Le concept de développement humain n’aurait pu défier les notions centrées sur l’économie et le
PIB sans proposer un indicateur alternatif qui permet de mesurer, d’évaluer et de comparer des
groupes et des pays. L’IDH essaye de couvrir ce besoin, étant un indicateur global, qui va de cinq à
zéro, en reflétant des indicateurs partiaux comme la longévité, l’éducation et des revenus réels par
tête d’habitant. La longévité est considérée comme le résultat des conditions de santé et de nutrition
et s’exprime sous la rubrique « Espérance de vie à la naissance ». L’accès à l’éducation est calculé à
partir de la proportion de la population alphabétisée et de la moyenne d’années de scolarité. Le
revenu réel, enfin, est calculé à partir du PIB per capita corrigé selon la parité du pouvoir d’achat
(PPA) et selon l’utilité marginale du revenu.

Le classement du PNUD, comparé à celui qu’établit chaque année la Banque mondiale à partir du
revenu par tête, exprime le fait que le bien-être et le dénuement sont des variables relativement
indépendantes du PIB. La plupart des pays, en effet, montrent des niveaux relatifs de
développement humain sensiblement supérieurs ou inférieurs par rapport à leur niveau suivant le
PIB. Dans la perspective du développement humain, il n’y a pas de lien automatique entre la
croissance économique et le développement humain. Le même classement montre aussi qu’il est
possible d’atteindre des niveaux respectables de développement humain même avec des niveaux
modestes en matière de PIB si on y met la volonté politique et des politiques appropriées.
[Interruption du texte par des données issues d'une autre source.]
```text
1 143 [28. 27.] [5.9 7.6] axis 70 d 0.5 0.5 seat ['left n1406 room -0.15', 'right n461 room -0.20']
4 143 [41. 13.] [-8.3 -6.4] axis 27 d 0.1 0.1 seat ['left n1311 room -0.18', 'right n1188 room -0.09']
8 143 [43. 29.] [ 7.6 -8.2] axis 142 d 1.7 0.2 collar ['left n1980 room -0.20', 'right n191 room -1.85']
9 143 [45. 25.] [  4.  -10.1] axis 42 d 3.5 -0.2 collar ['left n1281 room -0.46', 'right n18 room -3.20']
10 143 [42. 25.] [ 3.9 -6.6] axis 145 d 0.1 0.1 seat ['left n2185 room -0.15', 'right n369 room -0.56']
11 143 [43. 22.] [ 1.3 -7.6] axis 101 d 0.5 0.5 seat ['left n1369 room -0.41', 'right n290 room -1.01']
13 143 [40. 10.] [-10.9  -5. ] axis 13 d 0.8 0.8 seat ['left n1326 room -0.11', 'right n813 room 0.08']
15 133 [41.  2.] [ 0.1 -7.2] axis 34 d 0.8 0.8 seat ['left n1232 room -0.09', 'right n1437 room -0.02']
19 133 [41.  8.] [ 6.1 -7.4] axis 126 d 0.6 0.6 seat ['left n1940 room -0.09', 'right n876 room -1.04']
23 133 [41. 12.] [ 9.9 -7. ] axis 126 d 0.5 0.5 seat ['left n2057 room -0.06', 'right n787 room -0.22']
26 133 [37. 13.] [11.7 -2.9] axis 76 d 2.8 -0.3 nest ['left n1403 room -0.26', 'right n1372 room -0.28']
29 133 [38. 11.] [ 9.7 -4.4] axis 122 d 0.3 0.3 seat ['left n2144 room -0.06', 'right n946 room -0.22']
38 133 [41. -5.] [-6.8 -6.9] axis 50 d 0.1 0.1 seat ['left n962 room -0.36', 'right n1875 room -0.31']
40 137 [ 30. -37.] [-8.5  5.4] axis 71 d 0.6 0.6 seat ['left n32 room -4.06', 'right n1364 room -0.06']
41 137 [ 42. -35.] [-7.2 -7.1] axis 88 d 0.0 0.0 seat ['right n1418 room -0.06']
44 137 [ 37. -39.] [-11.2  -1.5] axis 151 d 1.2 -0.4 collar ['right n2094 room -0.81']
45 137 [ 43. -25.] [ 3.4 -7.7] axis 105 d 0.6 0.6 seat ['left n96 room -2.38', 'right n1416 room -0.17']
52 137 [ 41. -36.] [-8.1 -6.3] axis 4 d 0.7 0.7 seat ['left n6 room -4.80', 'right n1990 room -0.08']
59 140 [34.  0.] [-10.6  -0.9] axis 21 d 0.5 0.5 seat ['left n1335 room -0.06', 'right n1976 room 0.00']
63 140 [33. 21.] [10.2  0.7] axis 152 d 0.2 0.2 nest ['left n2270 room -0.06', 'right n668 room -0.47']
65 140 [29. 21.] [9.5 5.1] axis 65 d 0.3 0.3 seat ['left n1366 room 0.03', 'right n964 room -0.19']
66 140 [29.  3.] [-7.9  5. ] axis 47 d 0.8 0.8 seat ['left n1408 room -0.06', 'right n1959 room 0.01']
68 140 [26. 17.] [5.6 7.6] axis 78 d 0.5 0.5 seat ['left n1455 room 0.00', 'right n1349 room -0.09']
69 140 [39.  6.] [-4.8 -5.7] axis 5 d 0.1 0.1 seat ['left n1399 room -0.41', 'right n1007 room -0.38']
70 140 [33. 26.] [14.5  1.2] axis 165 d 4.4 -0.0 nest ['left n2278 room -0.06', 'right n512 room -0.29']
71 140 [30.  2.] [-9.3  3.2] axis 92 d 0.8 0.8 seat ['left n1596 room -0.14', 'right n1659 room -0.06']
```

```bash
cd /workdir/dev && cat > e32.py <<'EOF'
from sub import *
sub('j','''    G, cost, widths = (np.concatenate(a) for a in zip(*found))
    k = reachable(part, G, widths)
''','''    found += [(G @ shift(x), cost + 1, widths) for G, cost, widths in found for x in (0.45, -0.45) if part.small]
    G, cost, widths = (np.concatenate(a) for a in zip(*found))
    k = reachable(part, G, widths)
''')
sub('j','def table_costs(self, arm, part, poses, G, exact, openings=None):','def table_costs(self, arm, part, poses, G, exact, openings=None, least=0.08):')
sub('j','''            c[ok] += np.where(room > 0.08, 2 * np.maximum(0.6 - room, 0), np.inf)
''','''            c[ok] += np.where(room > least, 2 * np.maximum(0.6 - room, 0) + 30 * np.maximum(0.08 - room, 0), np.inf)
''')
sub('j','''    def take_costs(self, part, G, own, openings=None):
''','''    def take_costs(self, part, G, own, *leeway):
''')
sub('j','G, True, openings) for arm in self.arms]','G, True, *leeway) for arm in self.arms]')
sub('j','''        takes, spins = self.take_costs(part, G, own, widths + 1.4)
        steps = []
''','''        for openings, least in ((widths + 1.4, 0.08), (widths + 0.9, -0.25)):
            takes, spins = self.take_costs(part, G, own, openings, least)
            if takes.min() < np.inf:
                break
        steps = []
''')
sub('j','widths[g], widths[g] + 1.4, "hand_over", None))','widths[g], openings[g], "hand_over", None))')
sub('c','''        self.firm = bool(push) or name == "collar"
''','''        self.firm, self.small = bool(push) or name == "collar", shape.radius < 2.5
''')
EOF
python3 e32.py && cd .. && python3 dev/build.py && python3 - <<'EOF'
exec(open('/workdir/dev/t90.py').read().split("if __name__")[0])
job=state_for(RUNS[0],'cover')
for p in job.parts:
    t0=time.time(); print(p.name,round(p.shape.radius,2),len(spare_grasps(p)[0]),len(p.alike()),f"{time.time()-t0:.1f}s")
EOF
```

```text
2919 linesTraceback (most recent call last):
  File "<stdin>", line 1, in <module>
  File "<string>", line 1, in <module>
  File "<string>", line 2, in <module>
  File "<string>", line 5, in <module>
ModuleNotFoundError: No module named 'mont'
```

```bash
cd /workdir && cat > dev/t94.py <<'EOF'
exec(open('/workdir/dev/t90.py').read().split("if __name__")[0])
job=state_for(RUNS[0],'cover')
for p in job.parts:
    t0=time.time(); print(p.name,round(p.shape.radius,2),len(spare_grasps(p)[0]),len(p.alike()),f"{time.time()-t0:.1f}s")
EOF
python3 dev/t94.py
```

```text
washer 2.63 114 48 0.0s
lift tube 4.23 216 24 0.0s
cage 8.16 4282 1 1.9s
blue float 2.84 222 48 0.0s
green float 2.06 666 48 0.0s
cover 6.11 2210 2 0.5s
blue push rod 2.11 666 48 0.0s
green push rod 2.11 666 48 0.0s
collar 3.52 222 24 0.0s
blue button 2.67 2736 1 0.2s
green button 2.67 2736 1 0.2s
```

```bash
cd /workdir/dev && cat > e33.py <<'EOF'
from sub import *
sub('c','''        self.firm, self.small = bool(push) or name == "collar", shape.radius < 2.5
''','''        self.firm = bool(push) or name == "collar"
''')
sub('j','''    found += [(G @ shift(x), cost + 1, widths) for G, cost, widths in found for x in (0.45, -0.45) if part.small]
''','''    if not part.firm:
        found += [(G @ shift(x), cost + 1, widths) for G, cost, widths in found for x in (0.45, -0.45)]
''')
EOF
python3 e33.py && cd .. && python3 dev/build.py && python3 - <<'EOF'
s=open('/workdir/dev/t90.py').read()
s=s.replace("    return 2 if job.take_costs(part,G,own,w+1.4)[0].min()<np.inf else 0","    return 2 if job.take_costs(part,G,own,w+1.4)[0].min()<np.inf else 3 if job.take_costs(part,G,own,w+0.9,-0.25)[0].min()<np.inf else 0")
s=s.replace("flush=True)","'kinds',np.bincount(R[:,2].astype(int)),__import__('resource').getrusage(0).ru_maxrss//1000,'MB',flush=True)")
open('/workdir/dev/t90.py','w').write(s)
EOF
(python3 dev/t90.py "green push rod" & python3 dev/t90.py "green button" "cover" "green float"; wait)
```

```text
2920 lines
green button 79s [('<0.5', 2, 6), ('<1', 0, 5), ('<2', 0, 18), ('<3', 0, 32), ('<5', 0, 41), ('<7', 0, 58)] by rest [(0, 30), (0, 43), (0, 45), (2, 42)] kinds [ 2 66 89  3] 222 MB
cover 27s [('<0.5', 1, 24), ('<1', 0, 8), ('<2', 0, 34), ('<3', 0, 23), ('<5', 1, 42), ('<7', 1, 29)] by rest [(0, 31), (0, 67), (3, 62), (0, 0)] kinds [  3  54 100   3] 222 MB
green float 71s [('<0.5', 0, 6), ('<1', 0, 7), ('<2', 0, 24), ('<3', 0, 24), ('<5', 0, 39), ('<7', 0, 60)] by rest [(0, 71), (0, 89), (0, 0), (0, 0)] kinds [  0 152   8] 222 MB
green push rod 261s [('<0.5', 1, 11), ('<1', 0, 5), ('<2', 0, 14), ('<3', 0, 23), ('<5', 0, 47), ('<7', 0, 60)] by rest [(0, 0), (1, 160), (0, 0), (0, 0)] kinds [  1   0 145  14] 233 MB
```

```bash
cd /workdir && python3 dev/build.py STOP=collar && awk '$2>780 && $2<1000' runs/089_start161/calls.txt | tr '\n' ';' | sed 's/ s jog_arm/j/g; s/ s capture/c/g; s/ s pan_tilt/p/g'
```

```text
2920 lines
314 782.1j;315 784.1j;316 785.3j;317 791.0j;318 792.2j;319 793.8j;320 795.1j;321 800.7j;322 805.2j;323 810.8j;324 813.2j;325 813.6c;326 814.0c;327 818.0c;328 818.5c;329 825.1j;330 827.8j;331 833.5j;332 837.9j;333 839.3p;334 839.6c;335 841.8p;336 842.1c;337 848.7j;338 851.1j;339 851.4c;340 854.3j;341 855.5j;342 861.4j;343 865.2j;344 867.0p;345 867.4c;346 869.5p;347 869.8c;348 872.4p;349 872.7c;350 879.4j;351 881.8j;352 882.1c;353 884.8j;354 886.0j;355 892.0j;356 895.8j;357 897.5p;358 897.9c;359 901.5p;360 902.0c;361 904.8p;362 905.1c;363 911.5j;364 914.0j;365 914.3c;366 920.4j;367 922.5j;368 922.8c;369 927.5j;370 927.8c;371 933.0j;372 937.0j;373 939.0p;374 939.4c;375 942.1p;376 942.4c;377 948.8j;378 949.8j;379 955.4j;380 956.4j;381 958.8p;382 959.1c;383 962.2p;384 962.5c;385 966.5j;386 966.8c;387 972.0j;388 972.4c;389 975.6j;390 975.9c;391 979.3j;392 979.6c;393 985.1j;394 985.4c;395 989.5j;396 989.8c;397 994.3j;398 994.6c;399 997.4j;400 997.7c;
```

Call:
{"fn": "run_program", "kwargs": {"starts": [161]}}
L’IDH permet une mesure plus adaptée des résultats réels de la croissance en fonction des
personnes et présente un panorama réaliste de la situation mondiale. Il montre, néanmoins, des
limites. Il faut rappeler que le concept de développement humain est plus riche que ce que peut
refléter l’IDH ou tout autre indicateur plus complexe. Tout d’abord, la composante « revenu » est
partielle et insuffisante vu qu’elle ne reflète pas l’accès réel aux ressources productives tels que la
terre ou le crédit qui sont, dans bien des pays, des variables clés par rapport à la pauvreté et
l’inégalité. Deuxièmement, les valeurs de l’IDH sont des moyennes nationales qui ne reflètent pas
les disparités de revenus selon le sexe, l’ethnie et la région. Pour cette raison, l’IDH général doit
être complété par des IDH partiels, corrigés par niveaux de revenus, sexe et lieu de résidence, même
si dans certains pays les données disponibles sont incomplètes.

Si nous regardons la condition de la femme, par exemple, on observe que tous les pays du monde
ont un IDH féminin inférieur au IDH pour l’ensemble de la population. Dans ce panorama de
discrimination généralisée de la femme, l’IDH de genre détermine sensiblement le classement
général. Les données concernant le revenu, le territoire et même l’ethnie montrent de similaires
déséquilibres. Aux Etats-Unis l’espérance de vie des hommes noirs est inférieur à la moyenne
mexicaine et celle des femmes blanches est la même qu’en Suisse.

L’IDH, enfin, intègre uniquement certains éléments parmi ceux qui constituent sa définition. Il est
hardi de mesurer, par exemple, la liberté humaine. En 1991, le Rapport du PNUD a essayé de
définir un indicateur de liberté humaine et un classement en la matière. Le questionnement de
certains régimes que cela comportait a soulevé une polémique qui a fait que le PNUD ne revient
plus sur la question dans les éditions postérieures de son rapport.